To showcase Talmadge and Bob and some other fairly good players our coach scheduled a game in Florence against Coffee High School that fateful day in the spring of 1962. The entire team crammed into three old army surplus cars the booster club had bought for the athletic department and headed for Florence and our shot at the big time. As we unloaded we could just a well been at Wrigley Field or Yankee Stadium. As I remember that field today it was beautiful. A field with grass on the infield and outfield, smooth, rock less red clay base paths and hitters boxes, on deck circles on both sides of the plate and most important a fence completely surrounding the park with yardage signs down both power alleys and in straightaway center. It could not have been more beautiful. In contrast most of us didn’t even have matching pants and jerseys and wore three different caps.

Uniformed umpires met at home plate with both coaches and after the normal warm-ups the game began. I don’t remember exactly, but I do know that we had a base runner or two in the first inning but failed to score any runs. Scouts from several colleges and a few professional scouts had come primarily to see this kid, Talmadge Goodwin from Haleyville throw and check out all the rumors making the rounds in those days. I was catching this star and was in total awe of the whole thing, maybe too much in awe. Talmadge warmed up from the mound to start the bottom half of the first inning. He had his best stuff on this big day. His fastball was literally knocking the mitt off my hand and all the breaking stuff was moving like a roller coaster car on a fast track. Every scout had his eye on this phenom and Haleyville was about to make its mark on the baseball world, except for one small problem. Talmadge signaled me that his warm up was complete and to ‘throw-it-down’, the last ritual before bringing the batter to the plate.
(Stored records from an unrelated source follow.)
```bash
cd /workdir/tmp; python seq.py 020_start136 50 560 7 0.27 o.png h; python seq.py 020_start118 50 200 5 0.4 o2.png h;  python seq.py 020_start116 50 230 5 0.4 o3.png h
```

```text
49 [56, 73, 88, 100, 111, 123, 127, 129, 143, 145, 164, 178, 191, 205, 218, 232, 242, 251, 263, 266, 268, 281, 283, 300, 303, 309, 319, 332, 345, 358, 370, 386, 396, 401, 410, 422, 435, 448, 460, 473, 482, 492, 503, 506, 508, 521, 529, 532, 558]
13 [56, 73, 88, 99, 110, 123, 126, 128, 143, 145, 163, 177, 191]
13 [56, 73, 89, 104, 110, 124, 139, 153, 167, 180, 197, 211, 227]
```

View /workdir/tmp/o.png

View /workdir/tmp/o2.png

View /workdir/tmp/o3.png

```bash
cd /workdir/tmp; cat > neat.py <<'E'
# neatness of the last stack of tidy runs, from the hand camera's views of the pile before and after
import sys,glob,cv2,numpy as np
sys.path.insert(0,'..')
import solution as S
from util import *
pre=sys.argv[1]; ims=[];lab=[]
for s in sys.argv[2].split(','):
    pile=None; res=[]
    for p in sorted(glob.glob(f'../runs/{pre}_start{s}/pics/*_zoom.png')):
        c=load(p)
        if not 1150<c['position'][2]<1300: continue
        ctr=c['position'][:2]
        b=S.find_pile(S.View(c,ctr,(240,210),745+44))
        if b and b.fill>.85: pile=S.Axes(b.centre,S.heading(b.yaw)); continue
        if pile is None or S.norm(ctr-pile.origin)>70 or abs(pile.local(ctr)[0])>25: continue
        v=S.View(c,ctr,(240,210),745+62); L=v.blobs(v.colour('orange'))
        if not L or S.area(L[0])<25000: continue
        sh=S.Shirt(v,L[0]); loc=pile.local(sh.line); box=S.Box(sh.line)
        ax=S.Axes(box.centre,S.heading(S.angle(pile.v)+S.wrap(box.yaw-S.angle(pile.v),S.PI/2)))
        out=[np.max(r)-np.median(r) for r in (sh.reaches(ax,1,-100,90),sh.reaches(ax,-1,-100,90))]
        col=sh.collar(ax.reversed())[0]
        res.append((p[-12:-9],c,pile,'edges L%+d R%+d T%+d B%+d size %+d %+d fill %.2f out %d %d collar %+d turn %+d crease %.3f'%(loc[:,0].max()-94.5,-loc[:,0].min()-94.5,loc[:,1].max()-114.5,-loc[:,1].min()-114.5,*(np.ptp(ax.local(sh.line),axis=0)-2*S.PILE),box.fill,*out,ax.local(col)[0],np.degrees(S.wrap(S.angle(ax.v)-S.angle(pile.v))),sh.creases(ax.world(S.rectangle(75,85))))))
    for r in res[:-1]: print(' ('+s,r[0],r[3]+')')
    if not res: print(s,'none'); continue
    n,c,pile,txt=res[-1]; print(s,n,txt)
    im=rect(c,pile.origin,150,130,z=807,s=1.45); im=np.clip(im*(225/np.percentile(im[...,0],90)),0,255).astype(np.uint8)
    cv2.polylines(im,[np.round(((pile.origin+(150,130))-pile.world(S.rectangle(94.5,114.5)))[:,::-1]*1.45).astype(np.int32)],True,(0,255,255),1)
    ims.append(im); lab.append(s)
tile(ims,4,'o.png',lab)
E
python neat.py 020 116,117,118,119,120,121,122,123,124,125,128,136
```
As Talmadge threw the last pitch a hopping curve ball, he turned his back to the plate and bent over to pickup a rosin bag lying next to the pitching rubber. I caught the ball and with my best move jumped from my squat and fired the ball to James Cecil at second. I fired just as Talmadge raised up facing center field from his bent over position.

I never saw the ball come down. I did see it hit Talmadge in the back of his head and I saw it careen skyward, I promise I never saw it come down. Our hero was fallen, not in combat but from my friendly fire. They hauled him off on a stretcher and we picked up him at the hospital in the army surplus car on the way home. Talmadge signed a football scholarship later that spring to Alabama but never played a down. I have always wondered what would have happened if I had now knocked him out of not only his but our whole teams biggest game.

Talmadge is dead now (not from my throw) and he never held my throw against me, but I will never forget it. That throw would have been perfect if he had just stayed down and left it alone.